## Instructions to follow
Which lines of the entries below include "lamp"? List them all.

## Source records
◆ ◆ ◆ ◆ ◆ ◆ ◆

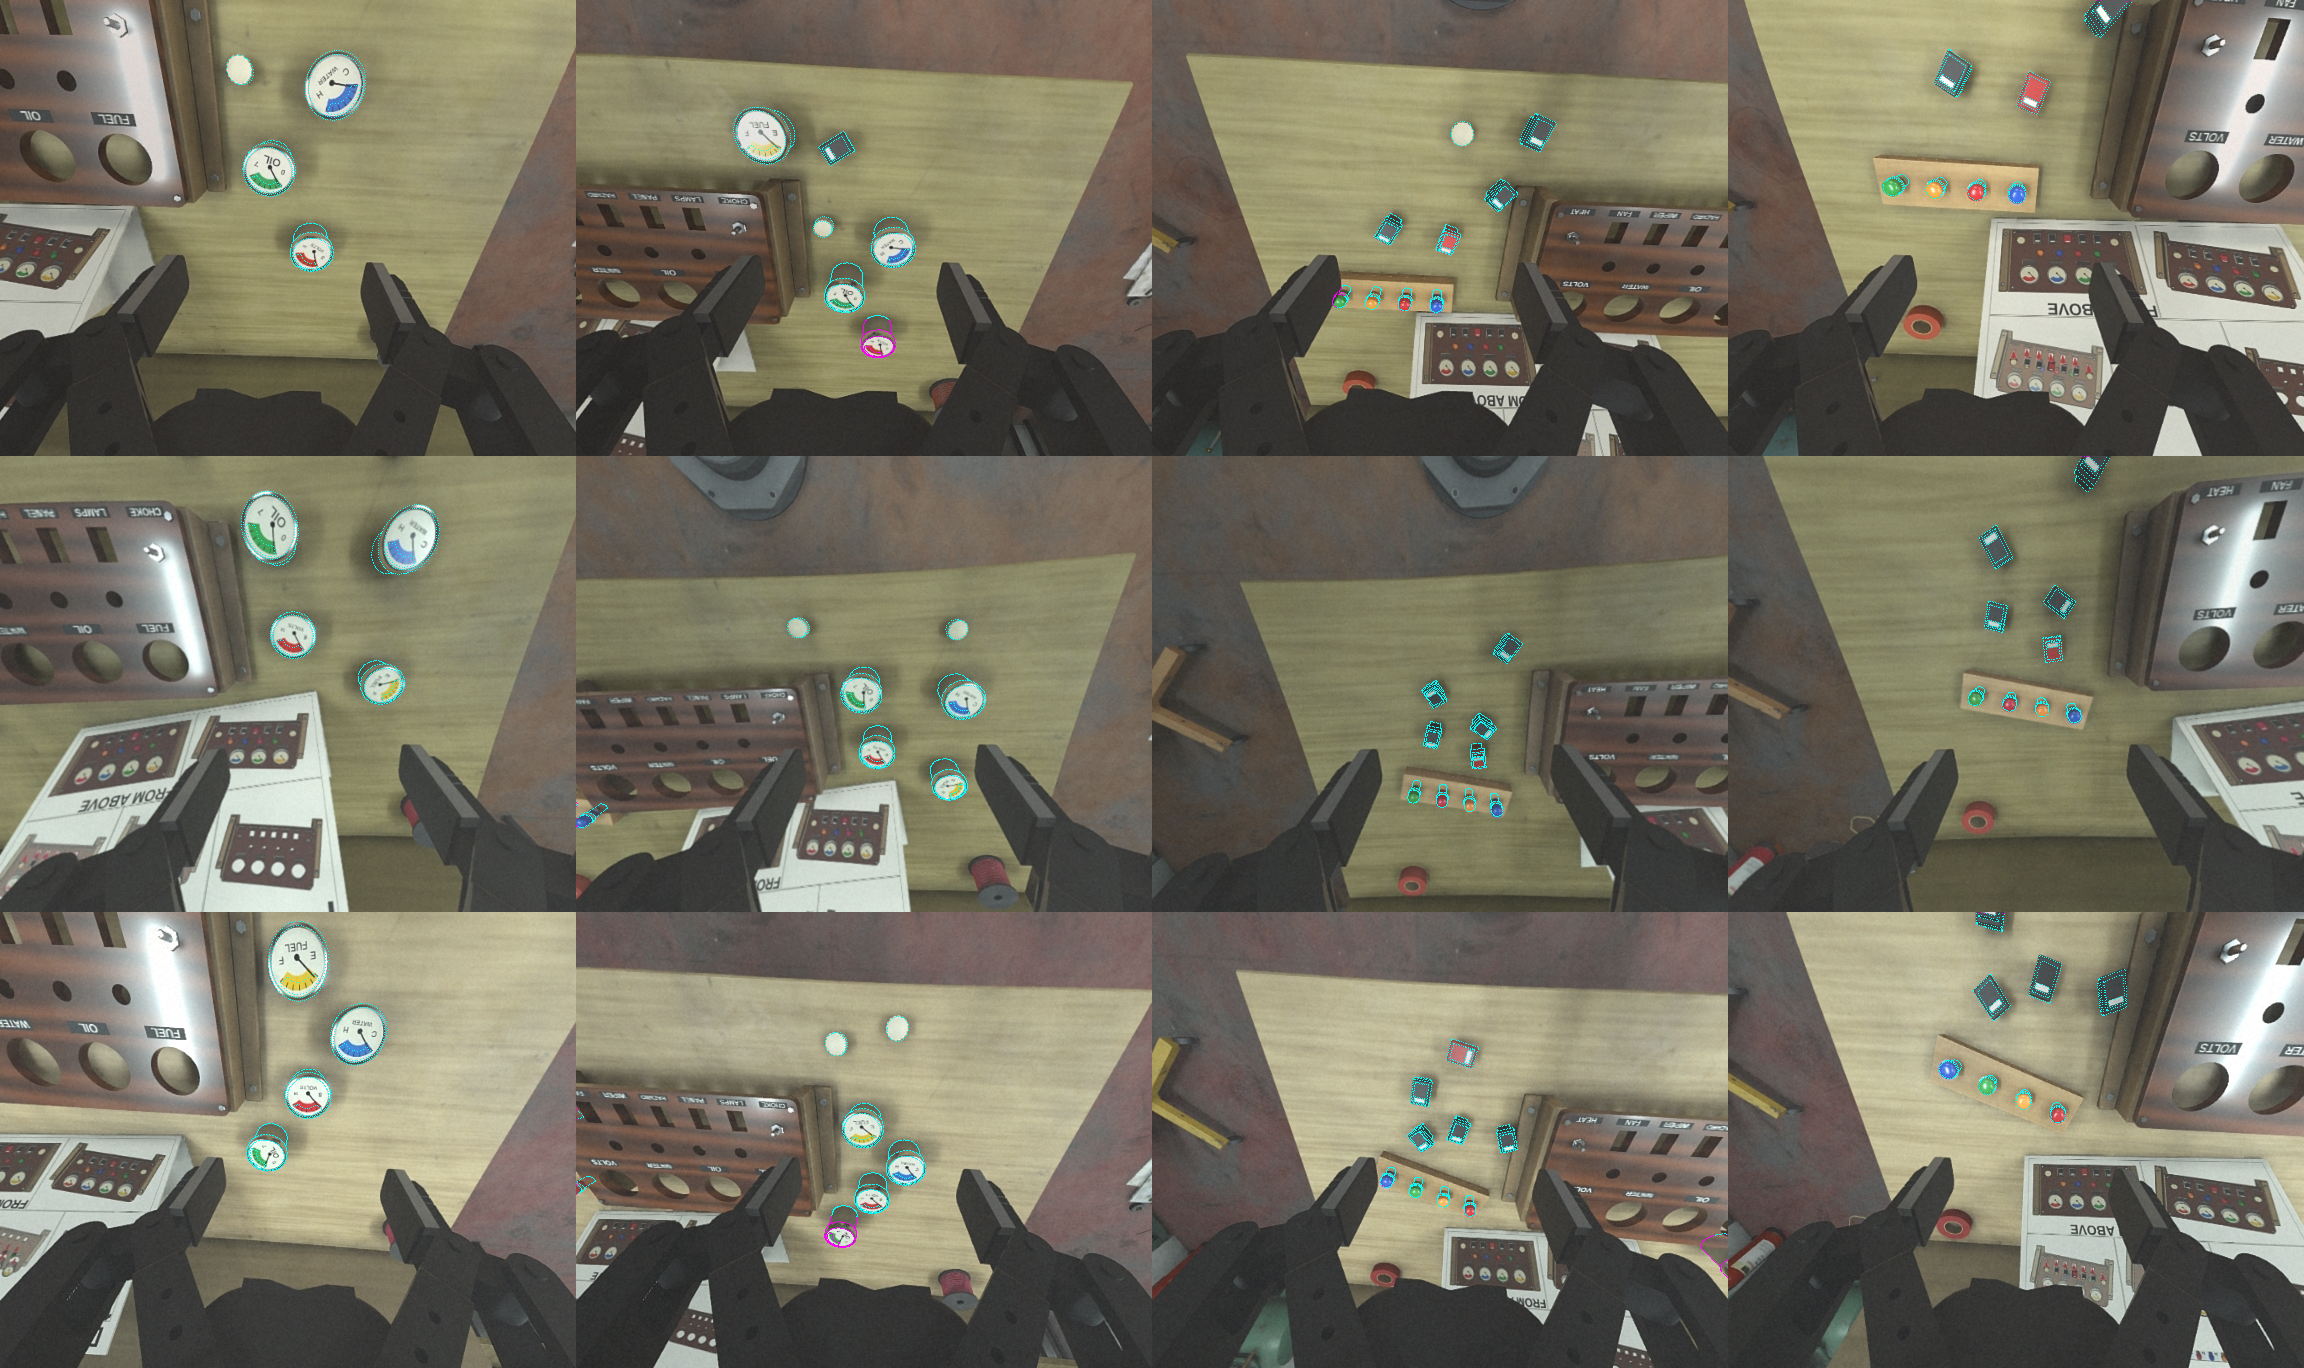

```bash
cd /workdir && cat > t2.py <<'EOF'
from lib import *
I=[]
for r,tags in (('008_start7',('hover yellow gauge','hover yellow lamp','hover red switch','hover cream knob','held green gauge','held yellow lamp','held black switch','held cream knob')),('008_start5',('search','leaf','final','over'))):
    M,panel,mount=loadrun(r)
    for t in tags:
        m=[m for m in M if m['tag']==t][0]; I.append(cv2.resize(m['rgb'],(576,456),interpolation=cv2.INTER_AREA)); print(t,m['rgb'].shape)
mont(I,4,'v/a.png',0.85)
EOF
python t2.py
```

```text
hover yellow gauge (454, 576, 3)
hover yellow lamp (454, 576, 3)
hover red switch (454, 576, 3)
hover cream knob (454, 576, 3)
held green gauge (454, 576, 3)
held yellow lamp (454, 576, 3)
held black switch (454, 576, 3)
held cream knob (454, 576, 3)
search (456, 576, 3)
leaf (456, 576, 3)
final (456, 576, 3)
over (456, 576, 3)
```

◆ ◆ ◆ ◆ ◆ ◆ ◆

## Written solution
for r,tags in (('008_start7',('hover yellow gauge','hover yellow lamp','hover red switch','hover cream knob','held green gauge','held yellow lamp','held black switch','held cream knob')),('008_start5',('search','leaf','final','over'))):
hover yellow lamp (454, 576, 3)
held yellow lamp (454, 576, 3)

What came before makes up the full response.